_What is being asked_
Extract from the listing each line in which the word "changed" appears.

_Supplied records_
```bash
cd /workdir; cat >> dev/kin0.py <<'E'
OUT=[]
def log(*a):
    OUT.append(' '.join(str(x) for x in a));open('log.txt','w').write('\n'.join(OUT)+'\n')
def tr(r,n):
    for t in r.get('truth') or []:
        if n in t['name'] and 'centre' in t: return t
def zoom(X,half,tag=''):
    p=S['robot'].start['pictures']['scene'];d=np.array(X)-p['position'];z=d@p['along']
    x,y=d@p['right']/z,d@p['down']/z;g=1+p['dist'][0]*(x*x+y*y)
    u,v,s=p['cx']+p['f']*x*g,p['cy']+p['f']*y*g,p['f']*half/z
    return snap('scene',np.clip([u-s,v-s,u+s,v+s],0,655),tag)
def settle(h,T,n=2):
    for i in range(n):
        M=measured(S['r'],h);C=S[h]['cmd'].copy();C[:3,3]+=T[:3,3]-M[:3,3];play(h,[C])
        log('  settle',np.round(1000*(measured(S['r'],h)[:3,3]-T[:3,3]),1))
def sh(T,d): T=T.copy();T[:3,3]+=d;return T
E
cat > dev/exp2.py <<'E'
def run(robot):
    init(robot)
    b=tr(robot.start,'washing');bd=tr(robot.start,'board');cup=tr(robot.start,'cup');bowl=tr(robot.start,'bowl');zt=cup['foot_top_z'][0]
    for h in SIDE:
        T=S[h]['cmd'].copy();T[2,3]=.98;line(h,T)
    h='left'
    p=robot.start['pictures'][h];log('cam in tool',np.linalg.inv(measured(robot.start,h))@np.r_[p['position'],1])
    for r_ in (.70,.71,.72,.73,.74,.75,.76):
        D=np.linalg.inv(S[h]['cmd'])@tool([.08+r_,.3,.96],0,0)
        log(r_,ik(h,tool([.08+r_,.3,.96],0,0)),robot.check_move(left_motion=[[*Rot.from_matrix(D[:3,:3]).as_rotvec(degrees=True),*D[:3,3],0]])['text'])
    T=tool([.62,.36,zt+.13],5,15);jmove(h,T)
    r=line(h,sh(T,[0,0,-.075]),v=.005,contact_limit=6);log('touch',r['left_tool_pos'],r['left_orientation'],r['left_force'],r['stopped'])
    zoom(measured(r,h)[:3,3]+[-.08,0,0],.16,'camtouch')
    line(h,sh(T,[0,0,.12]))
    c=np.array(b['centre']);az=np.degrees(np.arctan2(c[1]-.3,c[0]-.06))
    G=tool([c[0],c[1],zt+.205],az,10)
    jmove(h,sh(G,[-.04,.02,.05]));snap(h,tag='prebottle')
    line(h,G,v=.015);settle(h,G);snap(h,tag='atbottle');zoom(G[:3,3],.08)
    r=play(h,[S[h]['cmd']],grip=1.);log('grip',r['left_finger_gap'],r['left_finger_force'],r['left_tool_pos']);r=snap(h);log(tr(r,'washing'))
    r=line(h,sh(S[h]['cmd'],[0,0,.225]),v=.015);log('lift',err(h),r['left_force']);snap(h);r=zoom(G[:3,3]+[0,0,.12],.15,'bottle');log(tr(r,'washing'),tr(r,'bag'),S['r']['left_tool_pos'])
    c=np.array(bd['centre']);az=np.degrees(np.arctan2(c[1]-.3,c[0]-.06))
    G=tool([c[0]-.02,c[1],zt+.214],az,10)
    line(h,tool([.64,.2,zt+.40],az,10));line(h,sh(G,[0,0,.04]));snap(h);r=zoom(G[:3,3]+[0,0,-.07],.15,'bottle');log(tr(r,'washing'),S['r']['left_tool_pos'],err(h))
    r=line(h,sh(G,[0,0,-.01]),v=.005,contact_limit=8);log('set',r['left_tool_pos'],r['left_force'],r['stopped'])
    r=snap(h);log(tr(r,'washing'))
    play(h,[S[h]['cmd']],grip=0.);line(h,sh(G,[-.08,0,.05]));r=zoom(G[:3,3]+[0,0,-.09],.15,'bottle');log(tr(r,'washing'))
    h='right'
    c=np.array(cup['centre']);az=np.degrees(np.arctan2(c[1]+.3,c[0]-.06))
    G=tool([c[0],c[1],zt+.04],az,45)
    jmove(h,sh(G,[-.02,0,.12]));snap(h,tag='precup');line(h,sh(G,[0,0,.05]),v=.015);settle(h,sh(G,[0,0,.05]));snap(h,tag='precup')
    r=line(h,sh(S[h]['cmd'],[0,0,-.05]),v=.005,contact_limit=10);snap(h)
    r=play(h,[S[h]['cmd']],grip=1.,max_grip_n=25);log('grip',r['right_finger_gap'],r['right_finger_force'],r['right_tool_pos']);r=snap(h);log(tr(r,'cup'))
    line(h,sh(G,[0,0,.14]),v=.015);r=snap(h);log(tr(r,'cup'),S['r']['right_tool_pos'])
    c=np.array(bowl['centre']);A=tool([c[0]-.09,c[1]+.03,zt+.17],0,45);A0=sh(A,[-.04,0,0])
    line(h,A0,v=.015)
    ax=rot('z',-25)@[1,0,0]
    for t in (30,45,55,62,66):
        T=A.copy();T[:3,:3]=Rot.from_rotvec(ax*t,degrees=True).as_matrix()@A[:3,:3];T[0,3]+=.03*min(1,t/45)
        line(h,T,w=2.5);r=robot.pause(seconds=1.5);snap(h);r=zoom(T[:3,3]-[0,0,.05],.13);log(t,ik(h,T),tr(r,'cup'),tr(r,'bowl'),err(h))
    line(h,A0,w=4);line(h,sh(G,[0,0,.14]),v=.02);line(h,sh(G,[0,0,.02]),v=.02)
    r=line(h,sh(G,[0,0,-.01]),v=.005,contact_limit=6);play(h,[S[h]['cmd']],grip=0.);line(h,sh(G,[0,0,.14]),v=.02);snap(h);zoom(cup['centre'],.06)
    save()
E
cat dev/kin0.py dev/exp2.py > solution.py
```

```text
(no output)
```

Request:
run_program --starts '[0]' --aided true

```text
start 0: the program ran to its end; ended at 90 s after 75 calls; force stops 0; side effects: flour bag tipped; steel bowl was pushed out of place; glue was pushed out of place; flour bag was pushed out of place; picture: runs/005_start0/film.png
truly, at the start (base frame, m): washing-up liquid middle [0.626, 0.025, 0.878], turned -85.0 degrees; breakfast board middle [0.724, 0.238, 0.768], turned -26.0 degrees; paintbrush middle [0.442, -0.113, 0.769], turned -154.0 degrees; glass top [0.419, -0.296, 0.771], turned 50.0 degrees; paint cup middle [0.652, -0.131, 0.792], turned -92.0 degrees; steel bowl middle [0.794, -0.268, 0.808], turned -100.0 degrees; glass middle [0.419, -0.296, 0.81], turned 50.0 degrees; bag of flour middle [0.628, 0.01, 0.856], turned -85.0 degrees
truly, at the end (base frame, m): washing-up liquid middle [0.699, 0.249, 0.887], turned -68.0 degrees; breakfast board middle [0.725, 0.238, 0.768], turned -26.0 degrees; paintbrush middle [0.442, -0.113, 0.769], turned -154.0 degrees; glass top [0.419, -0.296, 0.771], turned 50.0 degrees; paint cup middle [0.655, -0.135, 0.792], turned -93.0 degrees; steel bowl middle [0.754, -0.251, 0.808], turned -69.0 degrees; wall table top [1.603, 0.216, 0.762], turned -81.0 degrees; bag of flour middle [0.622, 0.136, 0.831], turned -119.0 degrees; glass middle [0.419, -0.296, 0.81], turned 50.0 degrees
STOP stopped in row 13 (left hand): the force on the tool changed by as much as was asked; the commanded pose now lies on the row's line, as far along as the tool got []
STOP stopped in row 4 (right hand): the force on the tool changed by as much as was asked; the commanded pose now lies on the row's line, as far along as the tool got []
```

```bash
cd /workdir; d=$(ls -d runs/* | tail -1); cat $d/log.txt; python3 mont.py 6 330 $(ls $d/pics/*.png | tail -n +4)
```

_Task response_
STOP stopped in row 13 (left hand): the force on the tool changed by as much as was asked; the commanded pose now lies on the row's line, as far along as the tool got []
STOP stopped in row 4 (right hand): the force on the tool changed by as much as was asked; the commanded pose now lies on the row's line, as far along as the tool got []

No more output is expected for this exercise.